I am trying to classify an image by selecting a pixel at random, then finding all pixels in the image that are a certain euclidian distance in color space from that original pixel. My current script takes a prohibitively long time. I wonder if I am able to use this equation to generate a boolean matrix that will allow quicker manipulation of the image.
( x-cx ) ^2 + (y-cy) ^2 + (z-cz) ^ 2 < r^2 
Here is the code I am using now:
import PIL, glob, numpy, random, math, time
def zone_map(picture, threshold):
    im = PIL.Image.open(picture)
    pix = im.load()
    [width, height] = im.size
    mask = numpy.zeros((width,height))
    while 0 in mask:
        x = random.randint(0, width)
        y = random.randint(0, height)
        if mask[x, y] == 0:
            point = pix[x,y]
            to_average = {(x, y): pix[x, y]}
            start = time.clock()
            for row in range(0, width):
                for column in range(0, height):
                    if euclid_dist(point, pix[row,column]) <= threshold:
                        to_average[(row,column)] = pix[row, column]

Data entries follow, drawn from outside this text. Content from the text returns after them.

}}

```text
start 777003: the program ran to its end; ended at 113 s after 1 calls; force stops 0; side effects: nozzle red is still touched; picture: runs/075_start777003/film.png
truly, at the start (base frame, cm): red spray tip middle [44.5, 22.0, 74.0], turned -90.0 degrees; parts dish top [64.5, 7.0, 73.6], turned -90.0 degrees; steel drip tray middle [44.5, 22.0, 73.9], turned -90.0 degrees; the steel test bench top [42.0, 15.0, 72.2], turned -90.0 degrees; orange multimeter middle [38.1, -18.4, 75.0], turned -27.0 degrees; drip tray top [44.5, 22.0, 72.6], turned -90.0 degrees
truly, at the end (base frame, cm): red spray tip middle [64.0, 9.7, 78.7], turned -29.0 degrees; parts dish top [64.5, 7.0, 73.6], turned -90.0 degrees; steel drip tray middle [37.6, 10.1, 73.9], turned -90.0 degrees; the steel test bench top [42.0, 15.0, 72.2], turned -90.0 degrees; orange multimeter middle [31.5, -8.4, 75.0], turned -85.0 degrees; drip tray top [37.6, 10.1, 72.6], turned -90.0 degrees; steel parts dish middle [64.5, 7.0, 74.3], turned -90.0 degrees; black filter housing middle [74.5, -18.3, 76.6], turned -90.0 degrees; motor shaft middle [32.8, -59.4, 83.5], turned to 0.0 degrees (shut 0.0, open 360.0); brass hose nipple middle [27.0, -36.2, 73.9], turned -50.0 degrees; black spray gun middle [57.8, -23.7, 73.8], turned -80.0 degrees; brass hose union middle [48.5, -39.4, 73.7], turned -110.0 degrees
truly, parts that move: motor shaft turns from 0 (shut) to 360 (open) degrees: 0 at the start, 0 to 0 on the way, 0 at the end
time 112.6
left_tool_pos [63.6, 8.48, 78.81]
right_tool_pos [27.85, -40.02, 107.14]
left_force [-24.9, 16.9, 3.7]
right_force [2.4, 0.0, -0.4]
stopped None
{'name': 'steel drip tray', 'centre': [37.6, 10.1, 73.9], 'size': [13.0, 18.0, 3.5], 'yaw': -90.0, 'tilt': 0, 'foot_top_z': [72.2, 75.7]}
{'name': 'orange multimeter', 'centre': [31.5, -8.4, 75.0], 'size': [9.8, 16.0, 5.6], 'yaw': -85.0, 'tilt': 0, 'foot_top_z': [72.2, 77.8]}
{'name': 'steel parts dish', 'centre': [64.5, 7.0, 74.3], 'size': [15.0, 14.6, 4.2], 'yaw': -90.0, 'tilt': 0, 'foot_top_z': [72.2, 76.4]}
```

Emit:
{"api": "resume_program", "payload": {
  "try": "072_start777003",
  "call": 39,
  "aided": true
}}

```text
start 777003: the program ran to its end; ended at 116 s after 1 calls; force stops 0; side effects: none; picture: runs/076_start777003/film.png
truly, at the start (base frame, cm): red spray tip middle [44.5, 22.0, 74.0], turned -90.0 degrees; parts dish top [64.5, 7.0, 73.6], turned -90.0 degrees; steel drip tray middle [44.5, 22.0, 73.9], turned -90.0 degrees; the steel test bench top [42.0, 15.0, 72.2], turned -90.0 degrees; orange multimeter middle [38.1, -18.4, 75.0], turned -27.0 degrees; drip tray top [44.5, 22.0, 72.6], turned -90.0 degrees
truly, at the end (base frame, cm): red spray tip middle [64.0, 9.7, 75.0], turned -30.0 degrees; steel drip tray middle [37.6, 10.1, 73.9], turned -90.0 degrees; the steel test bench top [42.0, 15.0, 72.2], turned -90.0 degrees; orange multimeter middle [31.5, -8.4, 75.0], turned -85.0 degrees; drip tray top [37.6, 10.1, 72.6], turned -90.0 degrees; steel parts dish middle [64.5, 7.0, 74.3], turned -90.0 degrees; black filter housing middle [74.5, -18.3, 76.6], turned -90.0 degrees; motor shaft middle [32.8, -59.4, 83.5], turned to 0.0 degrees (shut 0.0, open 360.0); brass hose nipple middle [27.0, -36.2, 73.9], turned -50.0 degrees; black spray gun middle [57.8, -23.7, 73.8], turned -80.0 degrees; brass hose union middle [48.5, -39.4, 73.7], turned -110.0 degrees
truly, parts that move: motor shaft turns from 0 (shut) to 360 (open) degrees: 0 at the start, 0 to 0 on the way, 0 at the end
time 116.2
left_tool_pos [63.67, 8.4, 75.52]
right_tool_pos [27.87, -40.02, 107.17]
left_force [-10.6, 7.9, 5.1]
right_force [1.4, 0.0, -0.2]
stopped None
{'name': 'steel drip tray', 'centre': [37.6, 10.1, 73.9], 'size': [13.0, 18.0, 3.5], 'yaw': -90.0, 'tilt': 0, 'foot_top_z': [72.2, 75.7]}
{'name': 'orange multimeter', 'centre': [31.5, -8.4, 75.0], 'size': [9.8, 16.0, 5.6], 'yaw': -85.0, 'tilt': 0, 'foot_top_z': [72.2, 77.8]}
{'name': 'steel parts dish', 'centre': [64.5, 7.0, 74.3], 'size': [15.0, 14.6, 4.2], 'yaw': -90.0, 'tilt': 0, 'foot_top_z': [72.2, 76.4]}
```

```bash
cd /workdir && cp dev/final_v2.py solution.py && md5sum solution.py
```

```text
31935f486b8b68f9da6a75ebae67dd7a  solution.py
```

            #to_average = in_sphere(pix, point)
            end = time.clock()
            print(end - start)
            to_average_sum = (0, 0, 0)
            for value in to_average.values():
                to_average_sum = tuple_sum(to_average_sum, value)
            average = tuple_divide(to_average_sum, len(to_average.values()))
            for coordinate in to_average.keys():
                pix[coordinate] = average
                mask[coordinate] = 1
                unique, counts = numpy.unique(mask, return_counts=True)
                progress = dict(zip(unique, counts))
                print((progress[1] / progress[0])*100, '%')
    im.save()
    return im
def euclid_dist(tuple1, tuple2):
    """
    Finds euclidian distance between two points in n dimensional sapce
    """
    tot_sq = 0
    for num1, num2 in zip(tuple1, tuple2):
        tot_sq += (num1 + num2)**2
    return math.sqrt(tot_sq)
def tuple_sum(tuple1, tuple2):
    """
    Returns tuple comprised of sums of input tuples 
    """
    sums = []
    for num1, num2 in zip(tuple1, tuple2):
        sums.append(num1 + num2)
    return tuple(sums)
def tuple_divide(tuple1, divisor):
    """
    Divides numerical values of tuples by divisisor, yielding integer results
    """
    quotients = []
    for value in tuple1:
        quotients.append(int(round(value/divisor)))
    return tuple(quotients)
Any information on how to incorporate the described boolean matrix, or any other ideas on how to speed this up, would be greatly appreciated.